Specializes in Critical Care.

I think the ultimate goal of all nurses is to see our patients improve. However, there are times when death would be better than the life we can offer the patient. I work in ICU and there are times when the families make the patients full codes and I think that is a crime. To see an 80 lb cancer patient on a ventilator , vasopressors, cardioverted, cpr, etc.. and you know all you are doing is inflicting pain is cruel. I blame the physicians for not be straightforward with the families and letting us keep the patients comfortable and let nature take it's course. I have actually heard physicians telling medical residents, the patient has no chance but get the family to consent for arterial lines, swan ganz catheters, etc... as it will be a good learning experience for you. There are other scenerios I have witnessed such as family members wanting the government check to keep coming in so they insist everything be done to keep the patient alive even if they are suffering. Suggesting an ethics meeting is another problem as most physicians don't want to be involved. How sad.

my friend has the last stages of ovarian cancer i would like to know if anyone can tell me what to look for.When they call in hospice is that a bad sign?

Specializes in ER, Hospice, CCU, PCU.

Bad for Whom....In most of my experiences hospice is called in to help give the patient and the family much needed support. The patient is allowed to direct any further therapy with an emphases on dignity, peacefulness and pain management.

This time allows the patient and his/her family time to say and do the things important to them and to come to terns with the disease process. Usually by this time the patient has chosen to forgo any further testing and treatment other than confort and pain control.

As you said, your firend is in the last stages of her disease. She now needs her family and friends to understand and support her decision to pass away confortably,peacefully and in a loving environment. Go to her and be with her.

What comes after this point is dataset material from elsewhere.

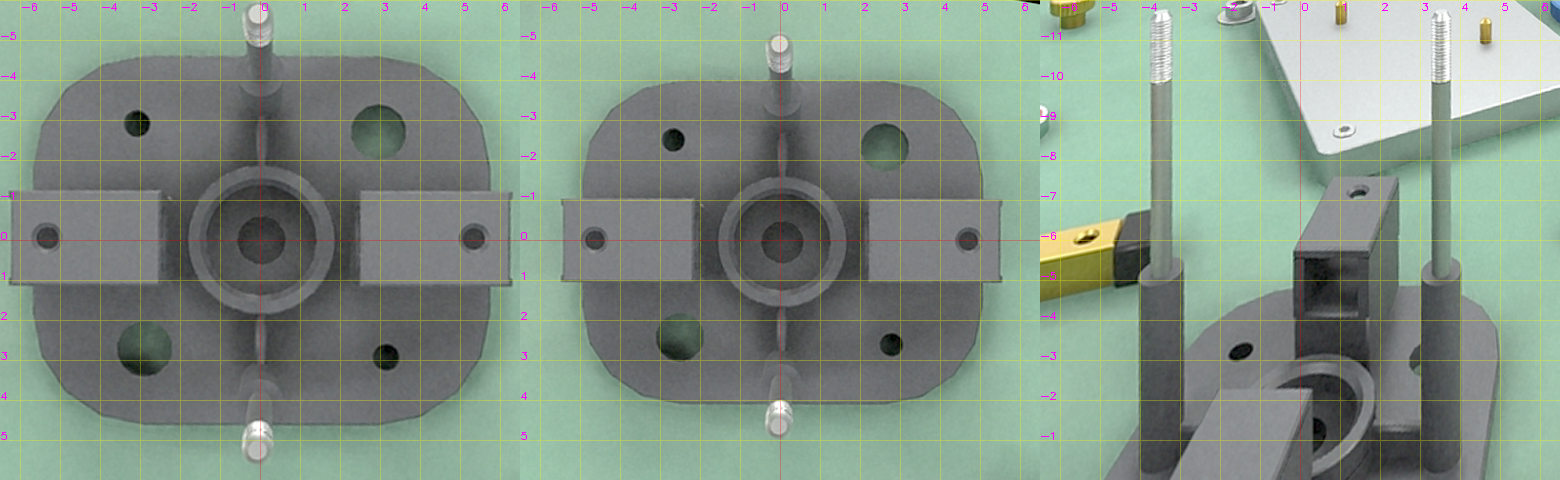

Reminise about the times you had, hold her hand and tell her that you care,

This is one of the most important times in a persons life, and the transition from this life to the next is made so much easier by the skill of the hospise nurses and the care of the family and friends. Although we must all make this last trip alone, it has to be much easier when you are surrounded by love.

My first experience with a death was actually my first day of orientation as a nursing assistant about six years ago. The lady had already died, and the first thing my preceptor decided to train me on was post-mortem care.

I couldn't stop giggling! :eek:

It was a combination of many things, mostly the fact that I had never encountered such a situation before. At the same time, I felt terrible laughing at what I percieved to be such a somber time.

On the other hand, I personally have never felt sad at death itself. Certainly the circumstances may be tragic (trauma, child, etc.), but I find that the actual pain of the situation is usually not caused by the death of a patient, rather the reactions of family and friends who have lost a loved one.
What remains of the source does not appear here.